Much of her insight comes from her military years, where she witnessed the emotional toll of loss, transition, and constant survival. She saw how people continued functioning while carrying pain that had nowhere to go. That experience shaped her belief that healing requires space, space to feel, to speak, and to move through emotions without judgment.

In her clinical work today at Elevated Minds, she encourages people to build small, steady habits that anchor them during difficult seasons. Journaling helps them recognize patterns and name what feels heavy. Community support breaks the cycle of isolation. Therapy creates a place where emotions don’t have to be minimized or explained away. And intentional routines, daily sunlight, mindful breaks, and calm evenings help rebuild emotional balance.
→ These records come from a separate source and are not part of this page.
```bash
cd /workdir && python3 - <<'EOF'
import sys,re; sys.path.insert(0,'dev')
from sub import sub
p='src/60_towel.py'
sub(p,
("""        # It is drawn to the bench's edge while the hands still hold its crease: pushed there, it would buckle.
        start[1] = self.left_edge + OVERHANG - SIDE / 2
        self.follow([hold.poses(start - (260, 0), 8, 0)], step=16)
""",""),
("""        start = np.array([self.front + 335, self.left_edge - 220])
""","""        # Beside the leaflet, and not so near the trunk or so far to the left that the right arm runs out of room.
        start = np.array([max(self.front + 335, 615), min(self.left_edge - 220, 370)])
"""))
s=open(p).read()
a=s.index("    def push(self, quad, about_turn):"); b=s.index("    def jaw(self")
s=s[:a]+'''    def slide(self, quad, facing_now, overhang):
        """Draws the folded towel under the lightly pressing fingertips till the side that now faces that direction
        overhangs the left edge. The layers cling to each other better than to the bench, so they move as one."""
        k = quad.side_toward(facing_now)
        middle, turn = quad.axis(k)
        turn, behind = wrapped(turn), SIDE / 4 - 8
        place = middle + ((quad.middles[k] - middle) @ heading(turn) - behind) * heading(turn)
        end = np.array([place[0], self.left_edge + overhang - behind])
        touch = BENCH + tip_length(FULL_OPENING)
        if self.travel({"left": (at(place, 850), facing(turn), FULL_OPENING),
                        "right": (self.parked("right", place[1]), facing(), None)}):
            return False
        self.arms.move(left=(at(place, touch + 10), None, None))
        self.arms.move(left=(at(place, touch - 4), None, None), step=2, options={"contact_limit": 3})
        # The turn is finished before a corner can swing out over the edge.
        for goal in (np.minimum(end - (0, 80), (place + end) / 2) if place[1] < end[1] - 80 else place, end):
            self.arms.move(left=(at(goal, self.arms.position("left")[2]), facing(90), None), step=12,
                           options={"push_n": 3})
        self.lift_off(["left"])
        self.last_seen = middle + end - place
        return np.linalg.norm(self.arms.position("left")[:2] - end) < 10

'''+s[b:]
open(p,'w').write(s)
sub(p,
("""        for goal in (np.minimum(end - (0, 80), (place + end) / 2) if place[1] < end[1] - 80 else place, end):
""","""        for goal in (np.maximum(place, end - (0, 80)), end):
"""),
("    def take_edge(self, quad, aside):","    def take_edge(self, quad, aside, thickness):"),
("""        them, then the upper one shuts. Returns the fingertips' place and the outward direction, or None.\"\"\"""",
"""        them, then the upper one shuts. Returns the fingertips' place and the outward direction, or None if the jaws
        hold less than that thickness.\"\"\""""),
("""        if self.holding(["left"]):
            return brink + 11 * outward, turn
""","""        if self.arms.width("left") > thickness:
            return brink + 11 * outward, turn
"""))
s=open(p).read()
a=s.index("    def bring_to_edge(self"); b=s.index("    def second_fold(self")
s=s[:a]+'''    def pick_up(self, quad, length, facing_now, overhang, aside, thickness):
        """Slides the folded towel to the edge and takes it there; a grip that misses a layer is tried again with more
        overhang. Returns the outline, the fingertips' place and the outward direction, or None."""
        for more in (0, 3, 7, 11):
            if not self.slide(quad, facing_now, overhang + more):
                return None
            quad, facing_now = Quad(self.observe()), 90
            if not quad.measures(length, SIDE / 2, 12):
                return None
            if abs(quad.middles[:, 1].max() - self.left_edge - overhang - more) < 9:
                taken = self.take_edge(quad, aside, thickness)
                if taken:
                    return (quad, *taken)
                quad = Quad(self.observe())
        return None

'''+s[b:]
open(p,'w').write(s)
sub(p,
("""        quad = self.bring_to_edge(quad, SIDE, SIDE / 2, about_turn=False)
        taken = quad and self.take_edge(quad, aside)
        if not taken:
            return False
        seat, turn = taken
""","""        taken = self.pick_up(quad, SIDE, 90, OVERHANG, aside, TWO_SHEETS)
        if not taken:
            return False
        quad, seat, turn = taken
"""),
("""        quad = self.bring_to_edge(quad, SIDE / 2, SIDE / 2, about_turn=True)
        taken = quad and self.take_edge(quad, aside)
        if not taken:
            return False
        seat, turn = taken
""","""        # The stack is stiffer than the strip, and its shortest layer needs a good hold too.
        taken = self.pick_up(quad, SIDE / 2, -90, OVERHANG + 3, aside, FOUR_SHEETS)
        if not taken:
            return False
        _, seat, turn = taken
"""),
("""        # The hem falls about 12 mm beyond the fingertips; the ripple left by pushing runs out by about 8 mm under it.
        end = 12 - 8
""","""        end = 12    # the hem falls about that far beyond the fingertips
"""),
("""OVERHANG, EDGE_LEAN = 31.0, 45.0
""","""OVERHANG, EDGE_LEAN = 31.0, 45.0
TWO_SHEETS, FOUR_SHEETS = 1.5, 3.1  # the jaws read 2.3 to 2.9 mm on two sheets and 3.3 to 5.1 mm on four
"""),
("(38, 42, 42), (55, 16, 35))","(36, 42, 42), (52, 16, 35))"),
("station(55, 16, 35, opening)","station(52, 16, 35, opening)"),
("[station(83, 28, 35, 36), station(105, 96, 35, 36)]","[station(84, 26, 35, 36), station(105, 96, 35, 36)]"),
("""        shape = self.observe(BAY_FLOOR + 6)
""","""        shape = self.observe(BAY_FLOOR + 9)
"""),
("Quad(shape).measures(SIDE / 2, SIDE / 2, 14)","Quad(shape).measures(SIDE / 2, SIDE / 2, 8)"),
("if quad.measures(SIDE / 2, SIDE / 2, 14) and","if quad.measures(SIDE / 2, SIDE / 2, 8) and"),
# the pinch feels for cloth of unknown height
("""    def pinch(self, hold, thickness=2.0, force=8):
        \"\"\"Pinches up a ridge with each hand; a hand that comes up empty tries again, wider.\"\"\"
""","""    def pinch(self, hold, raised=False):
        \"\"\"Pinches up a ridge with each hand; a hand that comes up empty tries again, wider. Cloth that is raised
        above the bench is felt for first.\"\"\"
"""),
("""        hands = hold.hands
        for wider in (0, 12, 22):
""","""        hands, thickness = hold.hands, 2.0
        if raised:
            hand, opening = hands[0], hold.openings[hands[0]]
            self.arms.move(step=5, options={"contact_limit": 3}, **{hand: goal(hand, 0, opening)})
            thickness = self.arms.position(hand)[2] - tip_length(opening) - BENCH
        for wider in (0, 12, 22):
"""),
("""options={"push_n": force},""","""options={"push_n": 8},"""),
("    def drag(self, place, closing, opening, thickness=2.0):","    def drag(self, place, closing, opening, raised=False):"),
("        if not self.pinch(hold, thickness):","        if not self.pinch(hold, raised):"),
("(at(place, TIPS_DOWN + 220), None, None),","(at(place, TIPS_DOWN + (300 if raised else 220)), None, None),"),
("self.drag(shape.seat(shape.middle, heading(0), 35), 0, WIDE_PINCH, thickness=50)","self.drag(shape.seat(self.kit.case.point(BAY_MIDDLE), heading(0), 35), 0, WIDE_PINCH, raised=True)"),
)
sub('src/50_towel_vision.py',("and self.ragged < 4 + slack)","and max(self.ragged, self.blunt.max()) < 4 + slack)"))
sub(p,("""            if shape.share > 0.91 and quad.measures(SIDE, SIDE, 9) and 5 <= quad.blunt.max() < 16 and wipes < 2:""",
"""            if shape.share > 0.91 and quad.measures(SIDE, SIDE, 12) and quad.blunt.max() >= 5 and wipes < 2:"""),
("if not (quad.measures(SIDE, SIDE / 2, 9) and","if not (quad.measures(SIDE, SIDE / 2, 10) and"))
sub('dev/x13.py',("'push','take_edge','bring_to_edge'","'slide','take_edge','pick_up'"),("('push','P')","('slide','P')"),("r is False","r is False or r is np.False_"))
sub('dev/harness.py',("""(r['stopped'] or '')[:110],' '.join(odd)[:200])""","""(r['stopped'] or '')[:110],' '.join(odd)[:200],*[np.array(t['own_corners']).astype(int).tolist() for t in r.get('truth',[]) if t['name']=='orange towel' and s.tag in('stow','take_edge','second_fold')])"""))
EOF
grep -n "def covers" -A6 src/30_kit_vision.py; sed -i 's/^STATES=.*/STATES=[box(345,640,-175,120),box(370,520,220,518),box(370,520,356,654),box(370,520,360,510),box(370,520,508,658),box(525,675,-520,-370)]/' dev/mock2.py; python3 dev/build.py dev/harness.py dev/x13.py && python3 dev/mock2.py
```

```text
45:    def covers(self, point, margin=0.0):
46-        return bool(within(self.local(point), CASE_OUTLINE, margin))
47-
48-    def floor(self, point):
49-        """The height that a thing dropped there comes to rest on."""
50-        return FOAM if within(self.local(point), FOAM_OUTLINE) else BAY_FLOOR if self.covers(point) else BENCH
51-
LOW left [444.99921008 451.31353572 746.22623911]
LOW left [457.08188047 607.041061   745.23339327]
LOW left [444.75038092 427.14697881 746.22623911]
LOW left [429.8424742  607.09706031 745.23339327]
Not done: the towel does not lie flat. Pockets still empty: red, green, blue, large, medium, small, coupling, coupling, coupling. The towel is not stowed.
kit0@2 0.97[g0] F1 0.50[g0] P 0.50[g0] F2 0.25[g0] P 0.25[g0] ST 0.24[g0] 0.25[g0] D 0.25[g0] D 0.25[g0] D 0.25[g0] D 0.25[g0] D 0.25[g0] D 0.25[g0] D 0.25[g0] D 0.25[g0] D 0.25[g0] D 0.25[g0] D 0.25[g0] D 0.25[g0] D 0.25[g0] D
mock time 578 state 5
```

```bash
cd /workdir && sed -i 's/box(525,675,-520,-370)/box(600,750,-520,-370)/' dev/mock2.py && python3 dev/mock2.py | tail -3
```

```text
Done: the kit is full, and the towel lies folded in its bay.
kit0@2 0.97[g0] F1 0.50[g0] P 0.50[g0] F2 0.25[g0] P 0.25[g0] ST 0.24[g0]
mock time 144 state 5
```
Her upcoming books expand on these ideas, offering practical guidance for navigating both grief and seasonal depression. She focuses on helping readers understand that healing is not about escaping pain. It’s about learning how to live with it in a healthier way, honoring memories, acknowledging loneliness, and still allowing room for moments of light.

What makes Dr. Leeshe Grimes a compelling voice in mental health is her ability to bring language to experiences that many struggle to explain. She reminds people that emotional seasons don’t always match the weather and that there is no single path through grief. But within those shifts, she believes there is always a way forward.

The seasons will continue to change. And with the right tools, compassion, and support, people can change with them, finding steadiness, softness, and light again, one step at a time.